One Way To Settle The TechCrunch-Fueled Dispute Over Embargoes
Warning: This is an inside-baseball post about tech bloggo-journalism. In all likelihood, if you're not a tech journalist or blogger, you'll wonder where people get the time to contemplate things so trivial.
Warning: This is an inside-baseball post about tech bloggo-journalism. In all likelihood, if you're not a tech journalist or blogger, you'll wonder where people get the time to contemplate things so trivial.As a matter of new policy, in a post titled "Death to the Embargo," TechCrunch editor Michael Arrington has vowed to violate the NDAs that TechCrunch agrees to:
PR firms are out of control. Today we are taking a radical step towards fighting the chaos. From this point on we will break every embargo we agree to.
His controversial post on the matter has become a major meme in the blogosphere and Twitter-verse (-spheres? -verses? Imagine telling this to some man on the street?).

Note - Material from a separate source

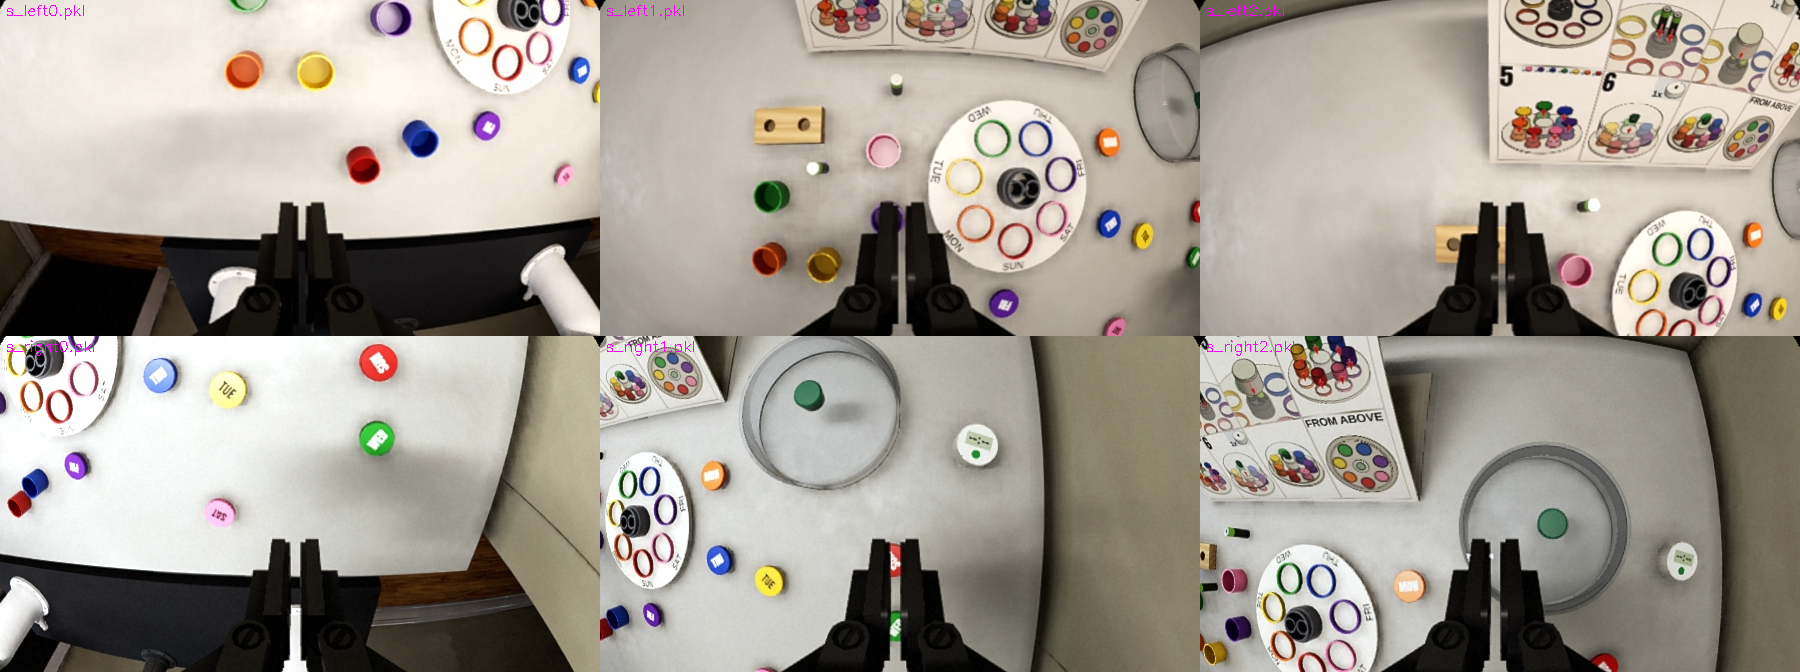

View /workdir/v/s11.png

For as long as I can remember, the companies and people who make technology have asked journalists and eventually bloggers to sign nondisclosure agreements (aka "NDAs," aka "embargoes") in order to get early access to information that said innovators were not yet prepared to release to the public. The main instrument of an NDA is the embargo date and time. When you sign an NDA, you promise not to release any information about the NDA'd product, service, and/or announcement until that date and time or until you are otherwise released to do so by the party asking you to sign it.
When I was the director of PC Week's Labs back in the '90s, NDAs came in really handy because once we signed them, we were given much earlier access to hardware and software for testing purposes than we otherwise might have had. By having that early access, we were able to put hardware and software (there were almost no services back then) through enough paces that we could, with confidence, release an accurate assessment when the embargo date cleared. We saw this as a win-win-win.
It was a win for the readers of PC Week, who not only saw very timely news surrounding a brand-new product, but also an in-depth review to help them decide if they needed to take action. It was a win for PC Week because, as a weekly, there was a need for speed and timeliness and there were few things more damaging to our brand than being scooped by a competing publication (especially monthly magazines that had an even more dire need for NDAs). It was a win for the vendors of the products because, given more time, we were able to thoroughly test the products and communicate with the vendor about any problems (to make sure it wasn't user error). The result was a more accurate review, which ultimately favors everyone but especially vendors who always worry about unfair treatment.
The competition to be first on reviews became so fierce that PR outfits like Waggener-Edstrom (represents most of Microsoft) started using NDAs to guarantee that Microsoft treated all publications equally and fairly in terms of access to products. All publications were asked to agree to the same NDA and abide by the same embargo date. Today, the date includes a time as well, thanks to the Web.
I and many other tech journo-bloggers from that era already have experienced the same anger Arrington is expressing. You sign an NDA knowing your competition is signing the same NDA and and everyone is promising to play by the same rules. But then, one of your competitors breaks the rules, publishes a story early, and makes you look like a laggard. Even worse, you sign more NDAs and keep playing by the rules, but you keep getting burned. As the WSJ's Kara Swisher notes, many NDAs are broken by mistake. But if there's one thing we can all probably agree on, it's that NDA-breakers never seem to be held reasonably accountable for their actions. Confronted with the same situation many times in my career, I've often asked myself why I should even bother abiding by any NDA I sign.
Well, for one, it's my word. As much as it's about anything, this industry is about relationships. Even if some legal eagle isn't going to pound your door down with a lawsuit asserting breach of contract, there's still that part of the industry that works off of those relationships and trust.
I have and will continue to agree to NDAs. After nearly 20 years of tech journalism and signing NDAs, I'm not even asked to sign them anymore. It's always verbal or a handshake and I still haven't broken one that I know of.
The Web is already rife with analyses of every word in Arrington's post. Did he really mean what he said? Is it something more sinister? Blah blah blah. Arrington is right about at least one thing. The PR firms (and pros) are out of control so long as they're not holding people accountable for violating NDAs. As soon as that starts to happen in a very public and transparent fashion (and en masse), people will start toeing the line and my money says that Mike Arrington will, at that point, be happy to agree to some embargoes again.